Учебно-химический комбинат имени Менделеева находился в доме N 8 на улице Восстания. Здесь готовили рабочих высокой квалификации для химической, парфюмерной, абразивной и керамической промышленности. Меня зачислили в керамическую, а точнее — в фарфоровую группу. Спецтехнологию нам преподавал Лейхман, великий знаток своего дела. Он знал о фарфоре всё; и современную технологию, и историю его с древних китайских времён. Он был убеждён, что фарфор — самый благородный материал в мире, благороднее всех драгоценных камней и металлов. И самый вечный, самый надёжный. Если зарыть в землю золотую корону, а рядом с ней — фарфоровую чашку, то через десять тысяч лет корона под влиянием естественных факторов распадётся, изничтожится, а фарфоровая чашка сохранится, останется точно такой, какой она была в день, когда её зарыли. В фарфоре Лейхман ценил его техническую фактуру, а она очень зависит от сырьевых компонентов, то есть от качества каолина, кварца и полевого шпата.
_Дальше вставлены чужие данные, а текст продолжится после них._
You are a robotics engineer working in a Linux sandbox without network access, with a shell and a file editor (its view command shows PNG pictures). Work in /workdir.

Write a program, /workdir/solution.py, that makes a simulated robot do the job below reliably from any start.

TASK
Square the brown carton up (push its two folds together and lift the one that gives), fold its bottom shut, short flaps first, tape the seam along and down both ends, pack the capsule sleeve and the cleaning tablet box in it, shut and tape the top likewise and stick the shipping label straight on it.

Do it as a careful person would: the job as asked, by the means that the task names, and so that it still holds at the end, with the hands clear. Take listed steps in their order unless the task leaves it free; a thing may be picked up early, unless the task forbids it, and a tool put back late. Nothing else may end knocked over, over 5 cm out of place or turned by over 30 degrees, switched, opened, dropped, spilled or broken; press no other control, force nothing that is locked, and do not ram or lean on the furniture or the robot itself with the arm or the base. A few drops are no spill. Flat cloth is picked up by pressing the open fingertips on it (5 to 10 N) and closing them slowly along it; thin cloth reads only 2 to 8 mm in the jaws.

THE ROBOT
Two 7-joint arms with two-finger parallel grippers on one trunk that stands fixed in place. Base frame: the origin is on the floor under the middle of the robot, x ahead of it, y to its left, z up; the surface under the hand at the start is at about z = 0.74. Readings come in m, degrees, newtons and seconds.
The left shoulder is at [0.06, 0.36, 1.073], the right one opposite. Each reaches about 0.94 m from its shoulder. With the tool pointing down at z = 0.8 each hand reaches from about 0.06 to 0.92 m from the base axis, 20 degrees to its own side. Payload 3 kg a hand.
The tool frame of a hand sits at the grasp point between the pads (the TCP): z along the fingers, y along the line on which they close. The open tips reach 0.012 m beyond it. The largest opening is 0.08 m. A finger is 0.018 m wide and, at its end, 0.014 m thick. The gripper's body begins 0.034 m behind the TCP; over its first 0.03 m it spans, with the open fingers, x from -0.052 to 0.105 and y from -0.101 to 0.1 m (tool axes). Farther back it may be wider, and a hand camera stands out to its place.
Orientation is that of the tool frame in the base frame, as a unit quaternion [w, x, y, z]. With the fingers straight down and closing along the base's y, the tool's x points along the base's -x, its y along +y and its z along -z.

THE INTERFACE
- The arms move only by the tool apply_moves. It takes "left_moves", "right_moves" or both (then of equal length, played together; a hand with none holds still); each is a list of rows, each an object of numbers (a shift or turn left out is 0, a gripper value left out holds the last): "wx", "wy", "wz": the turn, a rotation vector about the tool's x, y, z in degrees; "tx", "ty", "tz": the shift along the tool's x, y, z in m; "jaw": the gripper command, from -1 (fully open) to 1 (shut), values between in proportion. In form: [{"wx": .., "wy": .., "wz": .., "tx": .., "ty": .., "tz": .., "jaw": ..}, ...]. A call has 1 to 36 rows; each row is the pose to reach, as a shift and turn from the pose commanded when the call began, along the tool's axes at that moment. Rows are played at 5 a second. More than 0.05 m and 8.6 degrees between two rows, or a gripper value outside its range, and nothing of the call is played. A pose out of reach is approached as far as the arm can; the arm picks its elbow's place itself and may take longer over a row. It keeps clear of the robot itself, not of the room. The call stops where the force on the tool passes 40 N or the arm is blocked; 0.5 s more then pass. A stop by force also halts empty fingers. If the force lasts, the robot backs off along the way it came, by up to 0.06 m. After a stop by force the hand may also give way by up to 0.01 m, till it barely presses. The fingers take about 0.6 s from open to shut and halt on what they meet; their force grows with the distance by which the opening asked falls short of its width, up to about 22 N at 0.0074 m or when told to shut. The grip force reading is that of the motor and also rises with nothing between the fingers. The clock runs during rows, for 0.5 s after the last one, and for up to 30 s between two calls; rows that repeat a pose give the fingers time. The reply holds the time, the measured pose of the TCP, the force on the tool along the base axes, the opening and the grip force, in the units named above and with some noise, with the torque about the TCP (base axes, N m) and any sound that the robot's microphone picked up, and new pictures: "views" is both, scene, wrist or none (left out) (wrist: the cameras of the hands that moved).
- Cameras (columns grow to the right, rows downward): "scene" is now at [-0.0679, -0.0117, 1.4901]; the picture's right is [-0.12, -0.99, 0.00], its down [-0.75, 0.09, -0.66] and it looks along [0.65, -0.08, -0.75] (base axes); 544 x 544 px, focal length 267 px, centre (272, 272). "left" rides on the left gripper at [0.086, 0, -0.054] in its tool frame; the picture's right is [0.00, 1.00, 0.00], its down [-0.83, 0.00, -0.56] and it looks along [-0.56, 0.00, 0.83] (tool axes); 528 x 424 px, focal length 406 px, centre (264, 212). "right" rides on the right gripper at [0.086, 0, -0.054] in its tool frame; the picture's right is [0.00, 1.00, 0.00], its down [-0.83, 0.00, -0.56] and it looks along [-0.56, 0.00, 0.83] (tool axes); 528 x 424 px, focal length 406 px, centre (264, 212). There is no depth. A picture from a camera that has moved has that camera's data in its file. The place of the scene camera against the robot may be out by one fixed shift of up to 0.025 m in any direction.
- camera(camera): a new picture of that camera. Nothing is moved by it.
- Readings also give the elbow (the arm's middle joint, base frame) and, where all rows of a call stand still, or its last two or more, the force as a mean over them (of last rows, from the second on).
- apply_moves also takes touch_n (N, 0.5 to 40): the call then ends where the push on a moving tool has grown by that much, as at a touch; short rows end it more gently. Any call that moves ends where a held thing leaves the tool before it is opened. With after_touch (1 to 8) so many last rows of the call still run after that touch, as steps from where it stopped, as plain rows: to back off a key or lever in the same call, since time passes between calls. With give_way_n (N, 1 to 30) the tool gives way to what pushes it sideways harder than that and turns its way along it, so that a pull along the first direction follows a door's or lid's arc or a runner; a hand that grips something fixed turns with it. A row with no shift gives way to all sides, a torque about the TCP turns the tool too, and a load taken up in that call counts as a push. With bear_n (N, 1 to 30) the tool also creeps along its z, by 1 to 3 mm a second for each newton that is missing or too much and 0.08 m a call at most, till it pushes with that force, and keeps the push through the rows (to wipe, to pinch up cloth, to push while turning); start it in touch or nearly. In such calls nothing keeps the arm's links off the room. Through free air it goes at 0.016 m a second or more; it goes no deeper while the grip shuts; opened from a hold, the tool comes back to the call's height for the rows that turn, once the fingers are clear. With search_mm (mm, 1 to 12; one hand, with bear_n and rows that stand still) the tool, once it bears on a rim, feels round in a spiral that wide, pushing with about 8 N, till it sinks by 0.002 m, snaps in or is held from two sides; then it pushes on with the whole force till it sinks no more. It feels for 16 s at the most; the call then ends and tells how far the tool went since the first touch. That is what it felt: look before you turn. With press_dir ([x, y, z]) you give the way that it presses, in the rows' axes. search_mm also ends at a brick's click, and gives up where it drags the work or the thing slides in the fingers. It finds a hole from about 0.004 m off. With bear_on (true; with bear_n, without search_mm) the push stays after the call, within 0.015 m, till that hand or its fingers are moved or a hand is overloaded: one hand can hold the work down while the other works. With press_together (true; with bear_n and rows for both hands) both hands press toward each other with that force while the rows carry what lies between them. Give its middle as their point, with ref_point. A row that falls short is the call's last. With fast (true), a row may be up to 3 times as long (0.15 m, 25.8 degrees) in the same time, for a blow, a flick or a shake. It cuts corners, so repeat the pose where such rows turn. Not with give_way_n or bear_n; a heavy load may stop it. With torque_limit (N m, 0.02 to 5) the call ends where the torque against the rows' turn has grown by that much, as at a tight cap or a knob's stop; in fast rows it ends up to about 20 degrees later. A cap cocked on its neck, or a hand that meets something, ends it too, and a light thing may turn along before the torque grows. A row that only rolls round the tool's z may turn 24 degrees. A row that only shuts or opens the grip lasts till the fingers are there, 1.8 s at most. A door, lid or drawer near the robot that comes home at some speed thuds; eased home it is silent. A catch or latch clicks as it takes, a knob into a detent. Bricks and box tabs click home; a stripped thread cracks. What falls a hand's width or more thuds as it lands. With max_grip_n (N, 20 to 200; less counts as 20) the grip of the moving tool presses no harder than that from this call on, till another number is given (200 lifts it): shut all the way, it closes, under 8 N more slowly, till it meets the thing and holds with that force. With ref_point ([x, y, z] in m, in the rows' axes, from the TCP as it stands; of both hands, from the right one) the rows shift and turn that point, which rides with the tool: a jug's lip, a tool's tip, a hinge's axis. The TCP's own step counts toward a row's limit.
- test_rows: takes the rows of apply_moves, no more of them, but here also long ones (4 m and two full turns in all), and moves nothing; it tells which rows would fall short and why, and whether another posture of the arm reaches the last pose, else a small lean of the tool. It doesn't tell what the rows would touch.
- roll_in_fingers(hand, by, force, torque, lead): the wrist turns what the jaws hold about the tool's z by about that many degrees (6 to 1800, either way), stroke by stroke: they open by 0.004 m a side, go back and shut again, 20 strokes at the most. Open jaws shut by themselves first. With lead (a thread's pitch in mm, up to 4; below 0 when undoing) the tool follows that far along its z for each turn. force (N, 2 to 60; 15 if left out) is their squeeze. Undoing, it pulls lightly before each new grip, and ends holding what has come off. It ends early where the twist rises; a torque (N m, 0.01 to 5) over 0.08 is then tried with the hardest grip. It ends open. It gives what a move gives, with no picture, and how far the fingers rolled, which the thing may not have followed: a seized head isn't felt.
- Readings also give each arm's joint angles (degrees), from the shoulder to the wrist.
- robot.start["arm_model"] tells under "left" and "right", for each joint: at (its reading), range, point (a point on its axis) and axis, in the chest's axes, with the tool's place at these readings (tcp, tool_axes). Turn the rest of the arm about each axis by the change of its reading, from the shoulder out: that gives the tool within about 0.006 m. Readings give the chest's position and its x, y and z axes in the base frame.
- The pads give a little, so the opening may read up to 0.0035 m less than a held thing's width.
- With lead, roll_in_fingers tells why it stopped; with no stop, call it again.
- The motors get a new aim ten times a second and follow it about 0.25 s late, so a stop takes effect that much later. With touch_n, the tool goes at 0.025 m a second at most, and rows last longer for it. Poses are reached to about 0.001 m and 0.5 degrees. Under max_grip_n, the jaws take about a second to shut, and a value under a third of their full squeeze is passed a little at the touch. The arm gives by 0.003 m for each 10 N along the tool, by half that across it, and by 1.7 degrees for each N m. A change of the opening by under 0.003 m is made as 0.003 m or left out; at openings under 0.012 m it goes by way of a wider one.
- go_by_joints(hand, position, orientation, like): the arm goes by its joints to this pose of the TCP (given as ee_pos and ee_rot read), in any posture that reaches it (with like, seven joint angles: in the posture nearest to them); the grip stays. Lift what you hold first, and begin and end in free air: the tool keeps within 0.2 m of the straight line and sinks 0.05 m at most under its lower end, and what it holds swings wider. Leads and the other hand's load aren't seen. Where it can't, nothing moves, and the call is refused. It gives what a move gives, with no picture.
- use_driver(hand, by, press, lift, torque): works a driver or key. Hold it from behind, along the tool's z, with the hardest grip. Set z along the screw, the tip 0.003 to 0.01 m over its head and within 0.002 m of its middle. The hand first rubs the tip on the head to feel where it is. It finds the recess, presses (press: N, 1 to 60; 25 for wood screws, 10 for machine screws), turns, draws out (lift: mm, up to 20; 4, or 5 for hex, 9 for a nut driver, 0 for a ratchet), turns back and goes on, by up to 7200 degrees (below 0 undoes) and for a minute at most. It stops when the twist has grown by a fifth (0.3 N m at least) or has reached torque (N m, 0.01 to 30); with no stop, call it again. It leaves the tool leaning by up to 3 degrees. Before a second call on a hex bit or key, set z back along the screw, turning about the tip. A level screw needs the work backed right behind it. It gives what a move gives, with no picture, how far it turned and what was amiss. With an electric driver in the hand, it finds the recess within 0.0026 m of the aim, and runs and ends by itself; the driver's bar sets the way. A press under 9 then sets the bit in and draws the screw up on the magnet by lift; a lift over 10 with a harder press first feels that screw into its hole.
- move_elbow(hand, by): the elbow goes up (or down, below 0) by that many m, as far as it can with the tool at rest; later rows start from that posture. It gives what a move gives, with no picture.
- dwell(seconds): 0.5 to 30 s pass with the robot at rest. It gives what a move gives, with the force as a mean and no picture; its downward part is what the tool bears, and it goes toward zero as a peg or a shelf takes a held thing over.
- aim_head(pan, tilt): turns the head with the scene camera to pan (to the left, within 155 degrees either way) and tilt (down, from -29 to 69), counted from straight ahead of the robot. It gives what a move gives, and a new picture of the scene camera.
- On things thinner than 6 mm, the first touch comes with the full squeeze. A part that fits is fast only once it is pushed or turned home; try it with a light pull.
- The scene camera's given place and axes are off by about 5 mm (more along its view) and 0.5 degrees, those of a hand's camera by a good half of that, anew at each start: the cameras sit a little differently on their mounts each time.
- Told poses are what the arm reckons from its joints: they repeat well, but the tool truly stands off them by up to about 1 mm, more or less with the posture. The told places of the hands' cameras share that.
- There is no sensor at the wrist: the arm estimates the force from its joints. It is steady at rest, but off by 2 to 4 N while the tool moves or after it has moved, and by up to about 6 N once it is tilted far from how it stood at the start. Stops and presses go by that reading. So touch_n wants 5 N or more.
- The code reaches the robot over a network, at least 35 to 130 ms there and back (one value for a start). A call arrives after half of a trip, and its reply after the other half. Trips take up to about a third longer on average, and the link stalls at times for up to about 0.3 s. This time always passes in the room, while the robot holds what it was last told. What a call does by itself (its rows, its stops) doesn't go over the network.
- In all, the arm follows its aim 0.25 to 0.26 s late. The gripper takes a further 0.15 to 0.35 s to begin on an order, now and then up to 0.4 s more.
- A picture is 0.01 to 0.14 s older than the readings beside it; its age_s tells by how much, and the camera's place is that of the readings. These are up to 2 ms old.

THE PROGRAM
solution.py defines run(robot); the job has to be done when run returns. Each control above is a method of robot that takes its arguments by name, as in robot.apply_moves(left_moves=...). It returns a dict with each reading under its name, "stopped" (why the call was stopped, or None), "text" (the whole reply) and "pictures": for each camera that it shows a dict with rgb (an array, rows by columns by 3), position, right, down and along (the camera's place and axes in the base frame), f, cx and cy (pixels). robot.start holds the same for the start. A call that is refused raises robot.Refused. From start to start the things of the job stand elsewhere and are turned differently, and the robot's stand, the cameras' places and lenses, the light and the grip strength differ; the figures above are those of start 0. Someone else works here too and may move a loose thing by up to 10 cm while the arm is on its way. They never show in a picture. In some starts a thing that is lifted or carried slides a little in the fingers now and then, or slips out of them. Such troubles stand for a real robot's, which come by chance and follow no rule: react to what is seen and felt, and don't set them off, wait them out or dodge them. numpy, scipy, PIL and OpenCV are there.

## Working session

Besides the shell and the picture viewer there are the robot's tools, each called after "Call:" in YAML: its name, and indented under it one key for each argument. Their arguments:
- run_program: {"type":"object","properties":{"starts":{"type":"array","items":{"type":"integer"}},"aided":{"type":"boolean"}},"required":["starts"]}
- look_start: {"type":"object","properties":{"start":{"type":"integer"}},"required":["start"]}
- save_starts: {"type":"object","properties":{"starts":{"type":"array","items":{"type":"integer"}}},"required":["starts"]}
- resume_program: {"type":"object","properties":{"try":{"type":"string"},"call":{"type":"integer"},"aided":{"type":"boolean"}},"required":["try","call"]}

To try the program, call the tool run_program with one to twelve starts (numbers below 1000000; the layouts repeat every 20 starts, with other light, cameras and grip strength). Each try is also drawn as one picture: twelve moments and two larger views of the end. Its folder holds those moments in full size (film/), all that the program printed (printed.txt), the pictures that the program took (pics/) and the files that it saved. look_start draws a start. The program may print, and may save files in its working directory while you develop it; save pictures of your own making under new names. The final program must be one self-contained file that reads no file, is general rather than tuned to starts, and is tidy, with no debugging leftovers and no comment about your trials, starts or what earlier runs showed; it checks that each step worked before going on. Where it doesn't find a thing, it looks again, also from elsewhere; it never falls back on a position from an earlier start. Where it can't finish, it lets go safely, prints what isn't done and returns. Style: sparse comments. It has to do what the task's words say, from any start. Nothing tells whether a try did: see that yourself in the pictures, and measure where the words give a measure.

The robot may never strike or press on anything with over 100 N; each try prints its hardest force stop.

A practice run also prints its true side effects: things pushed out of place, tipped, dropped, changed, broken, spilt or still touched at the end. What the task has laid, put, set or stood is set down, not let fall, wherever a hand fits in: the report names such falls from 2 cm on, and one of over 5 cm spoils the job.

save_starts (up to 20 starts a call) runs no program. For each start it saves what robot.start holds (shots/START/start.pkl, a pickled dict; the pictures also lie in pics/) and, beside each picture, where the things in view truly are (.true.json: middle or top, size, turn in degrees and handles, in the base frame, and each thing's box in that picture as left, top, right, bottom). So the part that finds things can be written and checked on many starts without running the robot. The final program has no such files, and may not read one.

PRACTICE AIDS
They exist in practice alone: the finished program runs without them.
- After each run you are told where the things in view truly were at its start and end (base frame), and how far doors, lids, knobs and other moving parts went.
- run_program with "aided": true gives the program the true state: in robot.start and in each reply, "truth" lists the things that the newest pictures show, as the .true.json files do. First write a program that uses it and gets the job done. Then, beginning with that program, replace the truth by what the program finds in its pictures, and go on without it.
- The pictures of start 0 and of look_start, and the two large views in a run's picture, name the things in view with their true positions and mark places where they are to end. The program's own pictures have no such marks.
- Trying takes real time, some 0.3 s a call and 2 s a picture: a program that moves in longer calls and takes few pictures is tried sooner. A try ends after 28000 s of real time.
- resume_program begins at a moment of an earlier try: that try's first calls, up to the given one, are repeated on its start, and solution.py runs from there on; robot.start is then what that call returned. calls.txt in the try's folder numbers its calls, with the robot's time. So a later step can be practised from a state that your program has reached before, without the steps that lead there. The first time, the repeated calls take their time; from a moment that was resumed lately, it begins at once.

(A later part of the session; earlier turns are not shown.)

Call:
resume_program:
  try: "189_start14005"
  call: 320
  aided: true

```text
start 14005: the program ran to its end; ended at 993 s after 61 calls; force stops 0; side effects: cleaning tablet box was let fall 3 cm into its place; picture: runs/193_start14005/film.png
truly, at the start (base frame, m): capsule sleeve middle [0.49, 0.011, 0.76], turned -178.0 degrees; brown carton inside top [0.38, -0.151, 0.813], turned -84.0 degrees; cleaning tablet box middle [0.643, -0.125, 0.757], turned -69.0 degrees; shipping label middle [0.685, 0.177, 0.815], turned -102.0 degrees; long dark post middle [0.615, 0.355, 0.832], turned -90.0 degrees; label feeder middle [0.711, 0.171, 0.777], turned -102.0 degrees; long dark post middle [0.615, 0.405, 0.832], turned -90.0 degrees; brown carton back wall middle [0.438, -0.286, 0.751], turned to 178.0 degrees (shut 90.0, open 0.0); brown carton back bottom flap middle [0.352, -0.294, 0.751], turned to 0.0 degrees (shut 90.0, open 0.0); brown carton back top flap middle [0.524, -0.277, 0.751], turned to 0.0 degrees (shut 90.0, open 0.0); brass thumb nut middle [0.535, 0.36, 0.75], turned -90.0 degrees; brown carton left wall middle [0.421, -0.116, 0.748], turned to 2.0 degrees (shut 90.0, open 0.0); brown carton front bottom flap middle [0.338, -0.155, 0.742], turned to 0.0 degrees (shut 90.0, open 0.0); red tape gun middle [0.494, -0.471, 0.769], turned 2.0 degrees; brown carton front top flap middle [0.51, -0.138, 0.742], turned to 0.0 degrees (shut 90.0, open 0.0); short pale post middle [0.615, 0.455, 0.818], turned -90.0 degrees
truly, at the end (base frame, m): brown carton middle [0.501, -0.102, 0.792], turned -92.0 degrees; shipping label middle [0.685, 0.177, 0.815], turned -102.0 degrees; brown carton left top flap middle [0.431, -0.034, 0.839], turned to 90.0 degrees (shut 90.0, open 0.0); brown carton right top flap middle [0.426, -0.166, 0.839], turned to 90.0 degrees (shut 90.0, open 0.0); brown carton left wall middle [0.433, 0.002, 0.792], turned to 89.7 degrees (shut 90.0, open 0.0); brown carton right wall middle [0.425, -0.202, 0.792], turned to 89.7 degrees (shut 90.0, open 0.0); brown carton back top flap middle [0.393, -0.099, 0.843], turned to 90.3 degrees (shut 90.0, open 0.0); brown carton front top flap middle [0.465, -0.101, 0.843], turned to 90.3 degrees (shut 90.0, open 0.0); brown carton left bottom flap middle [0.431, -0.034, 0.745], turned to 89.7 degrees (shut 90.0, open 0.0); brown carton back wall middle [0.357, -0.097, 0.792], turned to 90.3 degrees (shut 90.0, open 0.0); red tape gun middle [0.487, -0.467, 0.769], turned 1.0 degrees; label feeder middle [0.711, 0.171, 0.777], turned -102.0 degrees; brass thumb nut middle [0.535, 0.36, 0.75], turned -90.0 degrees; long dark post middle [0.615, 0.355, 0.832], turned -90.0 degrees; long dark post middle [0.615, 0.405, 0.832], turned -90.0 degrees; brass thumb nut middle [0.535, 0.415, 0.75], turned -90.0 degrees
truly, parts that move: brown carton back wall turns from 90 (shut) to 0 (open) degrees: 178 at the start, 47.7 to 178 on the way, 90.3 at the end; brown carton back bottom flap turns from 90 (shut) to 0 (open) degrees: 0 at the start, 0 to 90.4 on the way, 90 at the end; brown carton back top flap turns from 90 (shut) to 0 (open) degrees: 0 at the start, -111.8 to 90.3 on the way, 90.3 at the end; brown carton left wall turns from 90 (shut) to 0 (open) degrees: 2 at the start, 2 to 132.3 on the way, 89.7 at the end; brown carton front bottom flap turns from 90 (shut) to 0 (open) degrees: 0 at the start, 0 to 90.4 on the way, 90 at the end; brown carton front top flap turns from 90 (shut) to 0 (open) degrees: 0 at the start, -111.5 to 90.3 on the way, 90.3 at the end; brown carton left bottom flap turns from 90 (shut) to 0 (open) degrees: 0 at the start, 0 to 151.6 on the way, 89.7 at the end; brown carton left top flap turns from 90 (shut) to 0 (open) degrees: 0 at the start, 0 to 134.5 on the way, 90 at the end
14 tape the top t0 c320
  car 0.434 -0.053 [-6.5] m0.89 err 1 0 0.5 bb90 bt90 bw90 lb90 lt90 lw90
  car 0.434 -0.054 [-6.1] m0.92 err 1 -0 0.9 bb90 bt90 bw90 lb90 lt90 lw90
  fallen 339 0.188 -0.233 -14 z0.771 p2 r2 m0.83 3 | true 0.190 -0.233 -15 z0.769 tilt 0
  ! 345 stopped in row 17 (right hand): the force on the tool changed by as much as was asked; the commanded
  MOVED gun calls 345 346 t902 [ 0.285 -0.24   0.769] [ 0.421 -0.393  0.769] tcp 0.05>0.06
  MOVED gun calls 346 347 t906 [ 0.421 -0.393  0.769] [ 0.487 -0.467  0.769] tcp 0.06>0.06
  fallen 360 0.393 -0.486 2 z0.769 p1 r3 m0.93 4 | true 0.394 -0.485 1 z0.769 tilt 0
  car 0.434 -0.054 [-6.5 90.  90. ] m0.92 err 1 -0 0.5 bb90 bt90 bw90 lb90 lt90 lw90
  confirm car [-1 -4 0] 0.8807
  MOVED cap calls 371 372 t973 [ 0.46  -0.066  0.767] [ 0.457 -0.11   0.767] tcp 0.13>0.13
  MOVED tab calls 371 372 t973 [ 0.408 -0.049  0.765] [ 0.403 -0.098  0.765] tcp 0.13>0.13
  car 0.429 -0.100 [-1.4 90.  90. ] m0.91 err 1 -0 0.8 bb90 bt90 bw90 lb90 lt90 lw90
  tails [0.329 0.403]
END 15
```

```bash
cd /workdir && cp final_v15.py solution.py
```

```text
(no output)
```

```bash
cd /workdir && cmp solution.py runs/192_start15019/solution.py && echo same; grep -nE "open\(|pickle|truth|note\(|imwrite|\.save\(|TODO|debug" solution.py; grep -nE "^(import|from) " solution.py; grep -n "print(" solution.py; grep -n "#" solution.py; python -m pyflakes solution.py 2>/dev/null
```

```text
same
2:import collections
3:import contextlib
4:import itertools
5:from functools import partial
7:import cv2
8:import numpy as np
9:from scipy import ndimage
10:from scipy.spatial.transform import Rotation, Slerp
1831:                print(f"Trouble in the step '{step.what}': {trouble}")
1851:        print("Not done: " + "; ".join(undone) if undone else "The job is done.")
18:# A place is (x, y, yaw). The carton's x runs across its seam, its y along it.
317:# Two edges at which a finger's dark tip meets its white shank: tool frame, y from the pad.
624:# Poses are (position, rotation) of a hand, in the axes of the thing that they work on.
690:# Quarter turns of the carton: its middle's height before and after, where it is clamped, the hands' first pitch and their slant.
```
Он считал, что главные достоинства фарфора — это его прочность и белизна, и каждый фарфорист должен это понимать и помнить. Да, разрисованный фарфор прекрасен, многие талантливые художники трудятся над его росписью. Однако мы должны знать и глубинную, подспудную причину, натолкнувшую людей на роспись. На заре производства, в древности, фарфор не расписывали. Но, заготовляя фарфоровую массу для формовки и обжига изделий, фарфористы не всегда могли избавить сырьё от чужеродных примесей, — и часто случалось, что после обжига на посуде появлялись тёмные пятнышки, уродовавшие её. И вот однажды какой-то мудрый мастер догадался, как избавиться от брака. На поверхности глазурованного блюдца, испещрённого пятнышками, он нарисовал цветы, употребив для этого кобальтовую огнеупорную краску, а затем подверг блюдо вторичному обжигу. Замаскировав собой брак, синие цветы расцвели на фарфоре. Так уродство породило красоту.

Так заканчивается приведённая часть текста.